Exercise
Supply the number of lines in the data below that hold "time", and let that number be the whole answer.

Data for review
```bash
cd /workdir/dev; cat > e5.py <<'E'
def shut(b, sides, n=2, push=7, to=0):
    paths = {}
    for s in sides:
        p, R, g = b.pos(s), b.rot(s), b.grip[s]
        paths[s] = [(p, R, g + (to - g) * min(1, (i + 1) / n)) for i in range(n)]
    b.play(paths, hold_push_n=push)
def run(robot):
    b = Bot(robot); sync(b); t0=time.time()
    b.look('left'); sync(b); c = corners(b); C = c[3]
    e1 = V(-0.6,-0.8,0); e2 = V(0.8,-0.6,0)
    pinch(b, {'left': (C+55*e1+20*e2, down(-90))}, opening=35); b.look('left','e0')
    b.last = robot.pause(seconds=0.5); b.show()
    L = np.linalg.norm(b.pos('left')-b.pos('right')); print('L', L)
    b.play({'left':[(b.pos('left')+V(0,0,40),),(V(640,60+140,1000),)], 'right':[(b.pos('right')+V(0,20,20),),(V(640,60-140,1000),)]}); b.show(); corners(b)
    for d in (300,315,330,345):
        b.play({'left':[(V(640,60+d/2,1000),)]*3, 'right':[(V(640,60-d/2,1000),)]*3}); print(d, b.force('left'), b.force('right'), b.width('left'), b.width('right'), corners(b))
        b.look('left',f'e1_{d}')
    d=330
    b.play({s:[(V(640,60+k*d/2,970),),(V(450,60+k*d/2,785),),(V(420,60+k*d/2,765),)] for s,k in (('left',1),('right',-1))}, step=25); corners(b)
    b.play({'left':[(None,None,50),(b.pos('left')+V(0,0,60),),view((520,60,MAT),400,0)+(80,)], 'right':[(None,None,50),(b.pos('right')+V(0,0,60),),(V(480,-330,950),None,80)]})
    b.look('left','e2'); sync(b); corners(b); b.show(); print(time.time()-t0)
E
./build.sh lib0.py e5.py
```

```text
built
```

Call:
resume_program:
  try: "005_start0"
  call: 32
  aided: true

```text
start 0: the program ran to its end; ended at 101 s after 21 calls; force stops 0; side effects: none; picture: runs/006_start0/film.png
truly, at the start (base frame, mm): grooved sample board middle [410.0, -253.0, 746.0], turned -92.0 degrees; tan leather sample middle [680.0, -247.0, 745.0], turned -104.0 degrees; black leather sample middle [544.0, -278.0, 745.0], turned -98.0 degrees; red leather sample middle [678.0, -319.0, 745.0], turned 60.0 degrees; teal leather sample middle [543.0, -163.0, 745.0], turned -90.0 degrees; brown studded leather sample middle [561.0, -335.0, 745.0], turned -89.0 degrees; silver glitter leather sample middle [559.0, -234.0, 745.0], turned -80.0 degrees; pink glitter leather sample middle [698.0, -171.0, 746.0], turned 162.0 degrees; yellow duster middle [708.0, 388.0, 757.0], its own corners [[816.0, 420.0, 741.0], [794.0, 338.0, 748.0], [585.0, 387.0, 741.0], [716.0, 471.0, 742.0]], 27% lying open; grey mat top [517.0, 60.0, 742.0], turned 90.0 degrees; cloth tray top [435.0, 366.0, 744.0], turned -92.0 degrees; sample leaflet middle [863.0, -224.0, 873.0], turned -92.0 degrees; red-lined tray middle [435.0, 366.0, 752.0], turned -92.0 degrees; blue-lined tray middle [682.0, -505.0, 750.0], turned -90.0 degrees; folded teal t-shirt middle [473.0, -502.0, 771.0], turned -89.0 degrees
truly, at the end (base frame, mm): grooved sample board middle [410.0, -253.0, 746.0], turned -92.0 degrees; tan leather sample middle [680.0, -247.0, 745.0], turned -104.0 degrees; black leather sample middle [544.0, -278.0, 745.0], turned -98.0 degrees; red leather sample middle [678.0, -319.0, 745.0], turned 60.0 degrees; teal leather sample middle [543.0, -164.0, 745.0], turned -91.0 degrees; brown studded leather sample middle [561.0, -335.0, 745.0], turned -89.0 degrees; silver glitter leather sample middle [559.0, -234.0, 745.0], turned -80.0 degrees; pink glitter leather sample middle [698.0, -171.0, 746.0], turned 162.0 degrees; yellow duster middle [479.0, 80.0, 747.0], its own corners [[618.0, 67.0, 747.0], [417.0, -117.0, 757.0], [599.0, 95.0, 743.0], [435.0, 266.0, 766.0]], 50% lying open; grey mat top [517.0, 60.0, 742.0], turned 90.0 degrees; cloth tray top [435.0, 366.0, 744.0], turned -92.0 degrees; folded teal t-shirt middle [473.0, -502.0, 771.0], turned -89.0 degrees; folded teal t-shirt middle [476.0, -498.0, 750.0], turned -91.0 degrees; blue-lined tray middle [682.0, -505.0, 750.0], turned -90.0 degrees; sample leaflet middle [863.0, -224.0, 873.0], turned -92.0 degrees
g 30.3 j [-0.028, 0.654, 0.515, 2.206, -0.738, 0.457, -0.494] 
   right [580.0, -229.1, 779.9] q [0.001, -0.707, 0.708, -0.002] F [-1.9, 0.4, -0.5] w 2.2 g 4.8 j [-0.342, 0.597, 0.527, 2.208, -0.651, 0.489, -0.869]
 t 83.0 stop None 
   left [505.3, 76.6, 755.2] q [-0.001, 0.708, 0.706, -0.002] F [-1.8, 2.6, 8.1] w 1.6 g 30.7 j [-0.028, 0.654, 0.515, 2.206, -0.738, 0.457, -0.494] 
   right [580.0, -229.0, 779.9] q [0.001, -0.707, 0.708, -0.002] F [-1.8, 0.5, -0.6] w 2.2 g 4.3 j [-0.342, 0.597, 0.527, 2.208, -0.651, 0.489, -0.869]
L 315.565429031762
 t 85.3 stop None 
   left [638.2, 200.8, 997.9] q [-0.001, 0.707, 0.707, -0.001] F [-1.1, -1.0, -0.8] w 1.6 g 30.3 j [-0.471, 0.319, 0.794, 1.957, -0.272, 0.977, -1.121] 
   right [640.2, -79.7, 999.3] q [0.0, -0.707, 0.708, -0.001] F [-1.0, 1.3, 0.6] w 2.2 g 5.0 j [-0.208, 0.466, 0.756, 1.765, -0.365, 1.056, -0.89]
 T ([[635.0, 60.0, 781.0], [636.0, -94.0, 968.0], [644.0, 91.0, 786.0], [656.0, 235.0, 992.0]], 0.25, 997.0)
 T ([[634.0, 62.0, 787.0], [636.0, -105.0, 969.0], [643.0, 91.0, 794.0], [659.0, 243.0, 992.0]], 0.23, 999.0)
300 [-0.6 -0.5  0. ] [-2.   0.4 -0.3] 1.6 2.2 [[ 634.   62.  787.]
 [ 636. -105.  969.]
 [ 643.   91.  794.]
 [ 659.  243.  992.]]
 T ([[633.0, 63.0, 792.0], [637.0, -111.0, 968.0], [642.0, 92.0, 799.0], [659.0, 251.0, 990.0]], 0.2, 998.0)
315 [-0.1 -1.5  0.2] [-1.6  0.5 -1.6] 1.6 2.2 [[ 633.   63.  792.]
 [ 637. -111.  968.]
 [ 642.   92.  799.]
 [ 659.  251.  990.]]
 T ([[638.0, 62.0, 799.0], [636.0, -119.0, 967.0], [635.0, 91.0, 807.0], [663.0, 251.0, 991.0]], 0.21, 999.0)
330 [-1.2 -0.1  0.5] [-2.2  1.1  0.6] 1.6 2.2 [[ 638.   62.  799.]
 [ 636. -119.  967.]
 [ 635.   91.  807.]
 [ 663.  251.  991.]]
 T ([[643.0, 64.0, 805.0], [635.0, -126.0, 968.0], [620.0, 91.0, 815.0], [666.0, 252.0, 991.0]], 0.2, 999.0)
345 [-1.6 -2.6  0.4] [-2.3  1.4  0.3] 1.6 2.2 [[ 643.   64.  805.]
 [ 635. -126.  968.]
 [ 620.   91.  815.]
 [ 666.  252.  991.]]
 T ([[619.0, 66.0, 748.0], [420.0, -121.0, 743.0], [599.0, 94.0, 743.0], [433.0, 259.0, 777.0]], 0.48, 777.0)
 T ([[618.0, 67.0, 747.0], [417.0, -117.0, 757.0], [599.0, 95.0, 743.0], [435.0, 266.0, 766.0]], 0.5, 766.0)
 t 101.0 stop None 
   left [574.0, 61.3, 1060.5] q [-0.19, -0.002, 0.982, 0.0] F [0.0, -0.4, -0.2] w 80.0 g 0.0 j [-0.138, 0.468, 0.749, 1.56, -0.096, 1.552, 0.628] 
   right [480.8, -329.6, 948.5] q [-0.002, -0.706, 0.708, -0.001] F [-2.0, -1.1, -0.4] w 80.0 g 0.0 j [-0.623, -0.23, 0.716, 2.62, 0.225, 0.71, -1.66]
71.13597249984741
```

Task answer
2